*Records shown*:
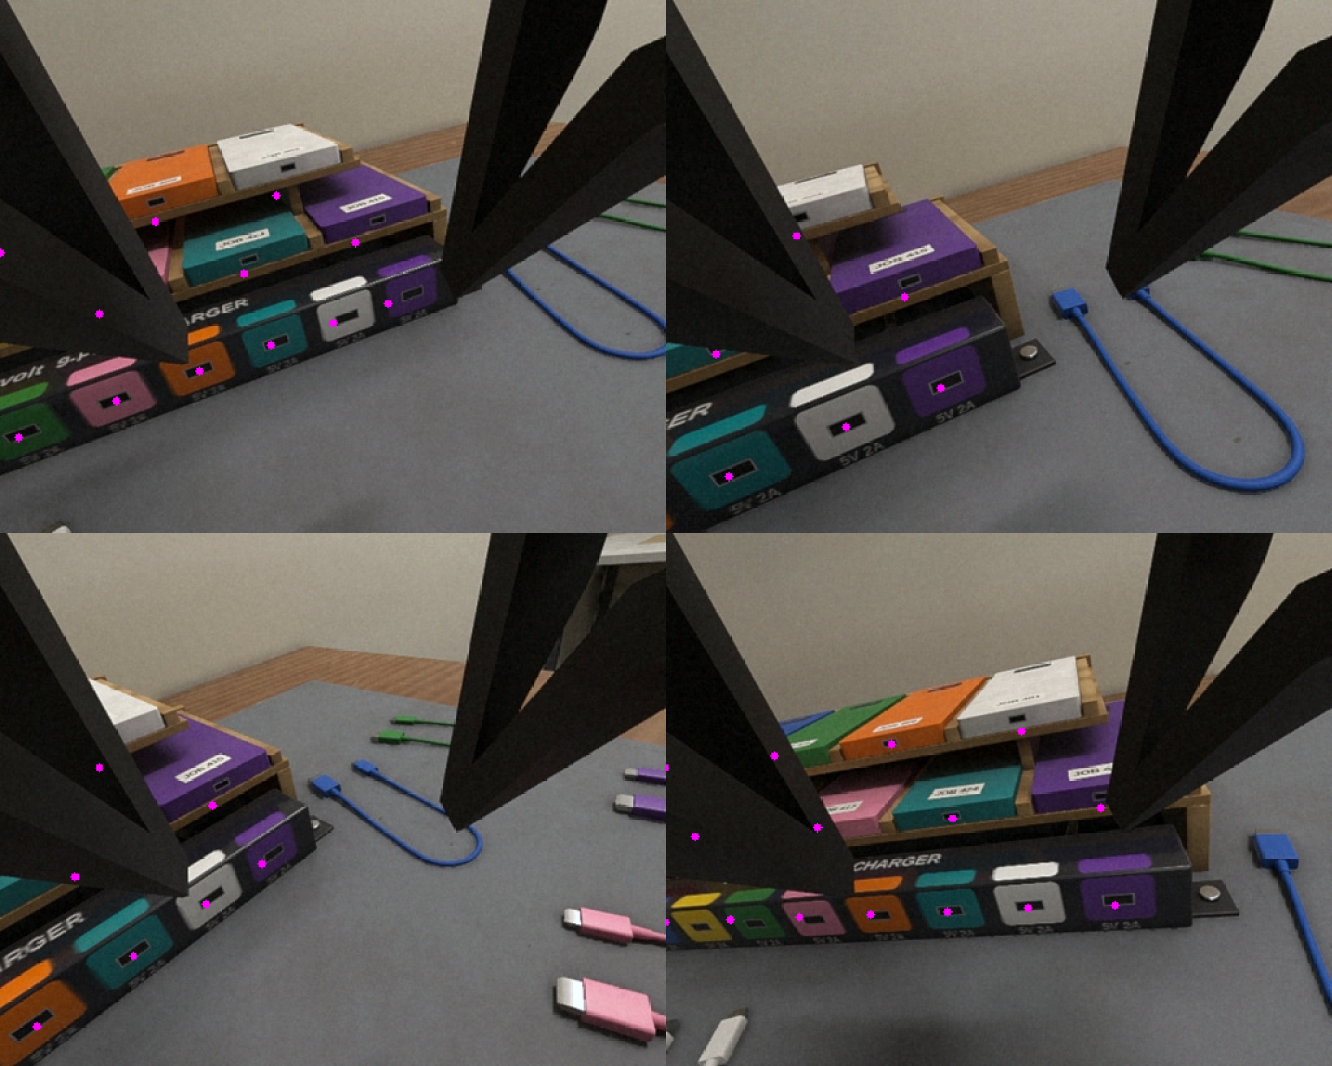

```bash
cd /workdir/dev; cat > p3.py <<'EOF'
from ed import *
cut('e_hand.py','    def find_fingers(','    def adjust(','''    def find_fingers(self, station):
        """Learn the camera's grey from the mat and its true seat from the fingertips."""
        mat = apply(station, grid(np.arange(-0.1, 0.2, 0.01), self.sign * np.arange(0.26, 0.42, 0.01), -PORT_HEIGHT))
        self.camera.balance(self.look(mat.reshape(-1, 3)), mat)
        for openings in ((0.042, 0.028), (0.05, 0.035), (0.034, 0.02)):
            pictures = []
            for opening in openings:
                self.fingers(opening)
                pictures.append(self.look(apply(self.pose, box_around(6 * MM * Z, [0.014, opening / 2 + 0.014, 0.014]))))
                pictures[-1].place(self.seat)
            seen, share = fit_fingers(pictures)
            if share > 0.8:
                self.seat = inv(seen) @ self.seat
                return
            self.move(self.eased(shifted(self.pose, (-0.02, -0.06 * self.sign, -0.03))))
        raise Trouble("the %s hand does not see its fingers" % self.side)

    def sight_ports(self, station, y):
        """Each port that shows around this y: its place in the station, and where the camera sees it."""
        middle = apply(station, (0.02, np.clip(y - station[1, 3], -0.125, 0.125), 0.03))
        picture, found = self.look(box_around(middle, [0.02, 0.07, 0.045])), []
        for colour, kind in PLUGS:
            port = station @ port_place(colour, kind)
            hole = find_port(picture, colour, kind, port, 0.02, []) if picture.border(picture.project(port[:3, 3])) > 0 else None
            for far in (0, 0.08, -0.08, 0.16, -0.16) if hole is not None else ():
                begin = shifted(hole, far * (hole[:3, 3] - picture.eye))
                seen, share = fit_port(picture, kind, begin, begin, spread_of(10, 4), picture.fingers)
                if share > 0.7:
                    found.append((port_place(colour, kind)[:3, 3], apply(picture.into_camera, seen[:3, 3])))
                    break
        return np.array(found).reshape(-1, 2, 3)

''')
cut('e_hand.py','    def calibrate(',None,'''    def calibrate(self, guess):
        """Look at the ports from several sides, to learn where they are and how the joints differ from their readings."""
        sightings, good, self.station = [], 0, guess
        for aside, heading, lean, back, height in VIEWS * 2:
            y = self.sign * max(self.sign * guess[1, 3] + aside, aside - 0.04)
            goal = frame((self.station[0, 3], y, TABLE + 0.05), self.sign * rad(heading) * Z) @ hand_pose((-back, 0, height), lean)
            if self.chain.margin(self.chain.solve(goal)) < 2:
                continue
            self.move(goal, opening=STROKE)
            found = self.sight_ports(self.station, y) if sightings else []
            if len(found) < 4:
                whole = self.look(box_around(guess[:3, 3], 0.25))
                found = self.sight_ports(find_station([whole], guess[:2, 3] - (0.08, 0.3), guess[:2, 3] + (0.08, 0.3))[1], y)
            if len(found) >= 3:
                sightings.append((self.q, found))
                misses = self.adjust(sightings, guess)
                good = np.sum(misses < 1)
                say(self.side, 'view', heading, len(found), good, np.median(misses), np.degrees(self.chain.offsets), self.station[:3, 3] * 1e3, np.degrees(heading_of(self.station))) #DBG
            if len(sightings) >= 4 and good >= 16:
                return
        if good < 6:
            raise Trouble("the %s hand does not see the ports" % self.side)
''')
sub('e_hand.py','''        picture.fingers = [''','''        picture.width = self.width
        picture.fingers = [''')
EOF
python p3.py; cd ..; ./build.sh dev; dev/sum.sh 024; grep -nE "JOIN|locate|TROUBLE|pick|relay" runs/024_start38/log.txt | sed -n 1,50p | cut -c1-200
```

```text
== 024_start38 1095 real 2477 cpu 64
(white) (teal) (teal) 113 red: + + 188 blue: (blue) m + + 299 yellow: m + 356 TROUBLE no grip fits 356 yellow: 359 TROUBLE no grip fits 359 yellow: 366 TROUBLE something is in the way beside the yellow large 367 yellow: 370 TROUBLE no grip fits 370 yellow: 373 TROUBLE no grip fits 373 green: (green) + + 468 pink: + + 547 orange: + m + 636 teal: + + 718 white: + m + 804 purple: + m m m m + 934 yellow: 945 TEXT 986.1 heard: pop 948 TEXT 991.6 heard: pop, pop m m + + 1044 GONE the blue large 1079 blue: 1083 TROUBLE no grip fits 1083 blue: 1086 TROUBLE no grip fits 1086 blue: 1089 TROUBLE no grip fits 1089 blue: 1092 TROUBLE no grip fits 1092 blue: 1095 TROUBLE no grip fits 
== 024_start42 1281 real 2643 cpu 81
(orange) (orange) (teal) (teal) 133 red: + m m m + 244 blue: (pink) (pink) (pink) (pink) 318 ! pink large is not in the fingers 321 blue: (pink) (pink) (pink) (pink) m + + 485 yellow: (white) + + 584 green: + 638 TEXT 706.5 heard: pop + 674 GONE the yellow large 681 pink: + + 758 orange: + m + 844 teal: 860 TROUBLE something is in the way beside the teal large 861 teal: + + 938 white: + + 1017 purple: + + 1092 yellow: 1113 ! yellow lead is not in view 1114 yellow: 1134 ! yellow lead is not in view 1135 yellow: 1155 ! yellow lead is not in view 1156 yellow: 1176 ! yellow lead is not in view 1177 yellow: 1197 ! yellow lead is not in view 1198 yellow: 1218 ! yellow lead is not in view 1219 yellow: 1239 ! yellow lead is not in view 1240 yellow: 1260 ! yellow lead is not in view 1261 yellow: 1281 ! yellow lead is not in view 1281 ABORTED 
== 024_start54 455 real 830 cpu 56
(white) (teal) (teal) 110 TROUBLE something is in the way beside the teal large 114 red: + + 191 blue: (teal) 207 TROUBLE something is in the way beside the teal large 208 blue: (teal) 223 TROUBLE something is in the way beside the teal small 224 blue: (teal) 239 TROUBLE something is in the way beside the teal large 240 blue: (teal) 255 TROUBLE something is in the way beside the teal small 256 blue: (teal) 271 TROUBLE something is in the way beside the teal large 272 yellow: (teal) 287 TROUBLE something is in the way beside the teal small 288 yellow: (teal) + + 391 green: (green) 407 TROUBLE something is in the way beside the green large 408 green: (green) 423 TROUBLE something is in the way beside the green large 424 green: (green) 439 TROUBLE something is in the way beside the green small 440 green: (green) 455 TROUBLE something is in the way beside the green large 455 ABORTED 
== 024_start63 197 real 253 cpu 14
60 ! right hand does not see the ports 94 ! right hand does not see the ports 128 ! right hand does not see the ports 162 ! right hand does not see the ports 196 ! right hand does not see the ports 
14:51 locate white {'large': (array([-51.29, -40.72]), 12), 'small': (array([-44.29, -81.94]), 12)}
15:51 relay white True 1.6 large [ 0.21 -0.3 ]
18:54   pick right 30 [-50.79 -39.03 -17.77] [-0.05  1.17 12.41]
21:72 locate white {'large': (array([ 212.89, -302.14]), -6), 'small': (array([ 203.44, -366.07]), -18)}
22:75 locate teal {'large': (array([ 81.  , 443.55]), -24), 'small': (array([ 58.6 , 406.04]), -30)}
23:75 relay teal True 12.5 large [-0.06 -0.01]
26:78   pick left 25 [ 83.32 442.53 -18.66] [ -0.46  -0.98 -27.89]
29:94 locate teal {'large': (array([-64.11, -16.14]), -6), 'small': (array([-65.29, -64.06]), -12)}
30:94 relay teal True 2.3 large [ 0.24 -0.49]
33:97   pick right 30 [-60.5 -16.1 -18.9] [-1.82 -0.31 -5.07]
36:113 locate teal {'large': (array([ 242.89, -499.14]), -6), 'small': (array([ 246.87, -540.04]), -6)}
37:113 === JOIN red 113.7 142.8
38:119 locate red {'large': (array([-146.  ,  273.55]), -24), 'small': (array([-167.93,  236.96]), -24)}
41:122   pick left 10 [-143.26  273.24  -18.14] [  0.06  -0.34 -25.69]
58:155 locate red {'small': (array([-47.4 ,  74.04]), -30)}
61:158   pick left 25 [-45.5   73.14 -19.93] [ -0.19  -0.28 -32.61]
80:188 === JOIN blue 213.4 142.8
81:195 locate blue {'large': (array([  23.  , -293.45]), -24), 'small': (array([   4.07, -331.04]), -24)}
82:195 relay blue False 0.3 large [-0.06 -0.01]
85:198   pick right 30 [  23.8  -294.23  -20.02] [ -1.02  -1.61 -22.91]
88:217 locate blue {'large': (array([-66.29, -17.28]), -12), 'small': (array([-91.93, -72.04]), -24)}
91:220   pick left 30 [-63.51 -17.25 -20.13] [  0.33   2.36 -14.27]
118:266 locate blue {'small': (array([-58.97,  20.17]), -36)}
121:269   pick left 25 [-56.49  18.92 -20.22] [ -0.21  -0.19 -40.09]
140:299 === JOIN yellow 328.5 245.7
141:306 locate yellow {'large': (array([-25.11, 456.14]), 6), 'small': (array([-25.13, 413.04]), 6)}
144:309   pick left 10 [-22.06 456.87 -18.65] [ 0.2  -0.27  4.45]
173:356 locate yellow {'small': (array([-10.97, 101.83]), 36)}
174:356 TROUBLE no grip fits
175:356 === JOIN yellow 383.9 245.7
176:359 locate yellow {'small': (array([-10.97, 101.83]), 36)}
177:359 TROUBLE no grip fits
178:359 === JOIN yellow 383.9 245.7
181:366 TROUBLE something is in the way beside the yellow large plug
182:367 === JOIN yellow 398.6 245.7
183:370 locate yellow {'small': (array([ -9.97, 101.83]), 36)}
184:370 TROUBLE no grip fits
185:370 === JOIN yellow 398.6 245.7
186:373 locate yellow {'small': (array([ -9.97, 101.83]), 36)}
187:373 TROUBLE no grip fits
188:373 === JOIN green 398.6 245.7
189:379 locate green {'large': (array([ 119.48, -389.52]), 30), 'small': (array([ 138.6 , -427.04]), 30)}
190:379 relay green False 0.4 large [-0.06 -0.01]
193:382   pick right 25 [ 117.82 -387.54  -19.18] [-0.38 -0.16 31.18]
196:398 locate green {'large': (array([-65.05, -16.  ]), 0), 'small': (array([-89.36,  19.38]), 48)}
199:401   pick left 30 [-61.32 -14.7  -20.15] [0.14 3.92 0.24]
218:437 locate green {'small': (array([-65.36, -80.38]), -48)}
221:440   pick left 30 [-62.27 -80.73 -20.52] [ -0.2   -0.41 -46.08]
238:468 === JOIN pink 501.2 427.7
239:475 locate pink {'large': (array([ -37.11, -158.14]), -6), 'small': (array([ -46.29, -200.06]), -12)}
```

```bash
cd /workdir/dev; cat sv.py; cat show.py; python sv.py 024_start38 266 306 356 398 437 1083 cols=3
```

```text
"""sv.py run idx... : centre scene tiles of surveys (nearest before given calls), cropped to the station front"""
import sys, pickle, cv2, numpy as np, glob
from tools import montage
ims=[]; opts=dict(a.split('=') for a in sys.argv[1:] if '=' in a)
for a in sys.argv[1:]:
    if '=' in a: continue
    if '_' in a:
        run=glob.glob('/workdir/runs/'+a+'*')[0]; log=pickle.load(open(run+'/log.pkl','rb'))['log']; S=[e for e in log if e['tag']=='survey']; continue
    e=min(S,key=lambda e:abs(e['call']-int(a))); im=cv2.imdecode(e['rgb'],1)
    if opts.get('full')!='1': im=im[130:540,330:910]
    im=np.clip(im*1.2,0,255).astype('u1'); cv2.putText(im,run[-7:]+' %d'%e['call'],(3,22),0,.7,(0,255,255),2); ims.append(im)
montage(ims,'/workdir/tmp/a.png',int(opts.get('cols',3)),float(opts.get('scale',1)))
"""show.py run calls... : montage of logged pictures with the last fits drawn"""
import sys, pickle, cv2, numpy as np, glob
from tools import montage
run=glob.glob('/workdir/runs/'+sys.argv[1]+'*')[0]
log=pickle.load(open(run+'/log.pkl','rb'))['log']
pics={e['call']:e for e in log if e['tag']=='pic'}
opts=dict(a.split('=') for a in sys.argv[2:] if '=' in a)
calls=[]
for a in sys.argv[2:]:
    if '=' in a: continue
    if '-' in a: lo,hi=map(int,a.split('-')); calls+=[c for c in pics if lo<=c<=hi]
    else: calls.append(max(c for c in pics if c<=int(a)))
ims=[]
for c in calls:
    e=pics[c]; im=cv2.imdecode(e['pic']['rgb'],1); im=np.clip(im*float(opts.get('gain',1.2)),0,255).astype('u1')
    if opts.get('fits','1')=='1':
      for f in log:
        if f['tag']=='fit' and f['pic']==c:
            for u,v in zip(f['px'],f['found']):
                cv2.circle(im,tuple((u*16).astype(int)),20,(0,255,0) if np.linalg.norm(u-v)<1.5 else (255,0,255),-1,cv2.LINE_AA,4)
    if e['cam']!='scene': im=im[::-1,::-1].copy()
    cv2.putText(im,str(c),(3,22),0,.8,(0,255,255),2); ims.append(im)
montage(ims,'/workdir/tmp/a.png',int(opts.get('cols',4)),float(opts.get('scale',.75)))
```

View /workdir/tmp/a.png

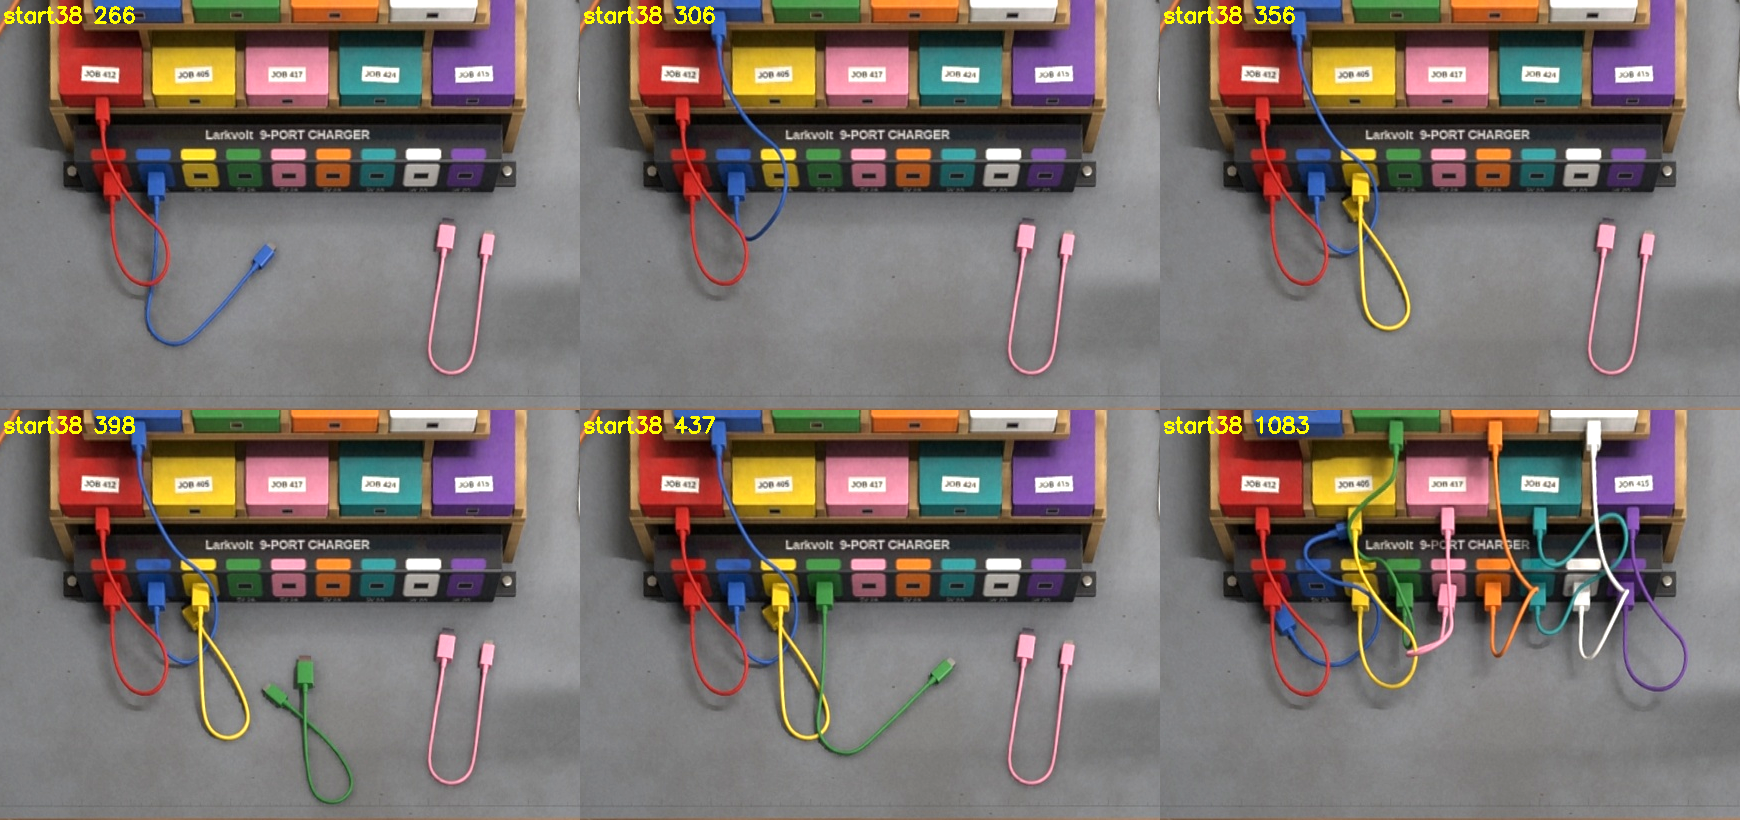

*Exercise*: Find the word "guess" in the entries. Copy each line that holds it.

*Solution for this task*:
cut('e_hand.py','    def calibrate(',None,'''    def calibrate(self, guess):
        sightings, good, self.station = [], 0, guess
            y = self.sign * max(self.sign * guess[1, 3] + aside, aside - 0.04)
                whole = self.look(box_around(guess[:3, 3], 0.25))
                found = self.sight_ports(find_station([whole], guess[:2, 3] - (0.08, 0.3), guess[:2, 3] + (0.08, 0.3))[1], y)
                misses = self.adjust(sightings, guess)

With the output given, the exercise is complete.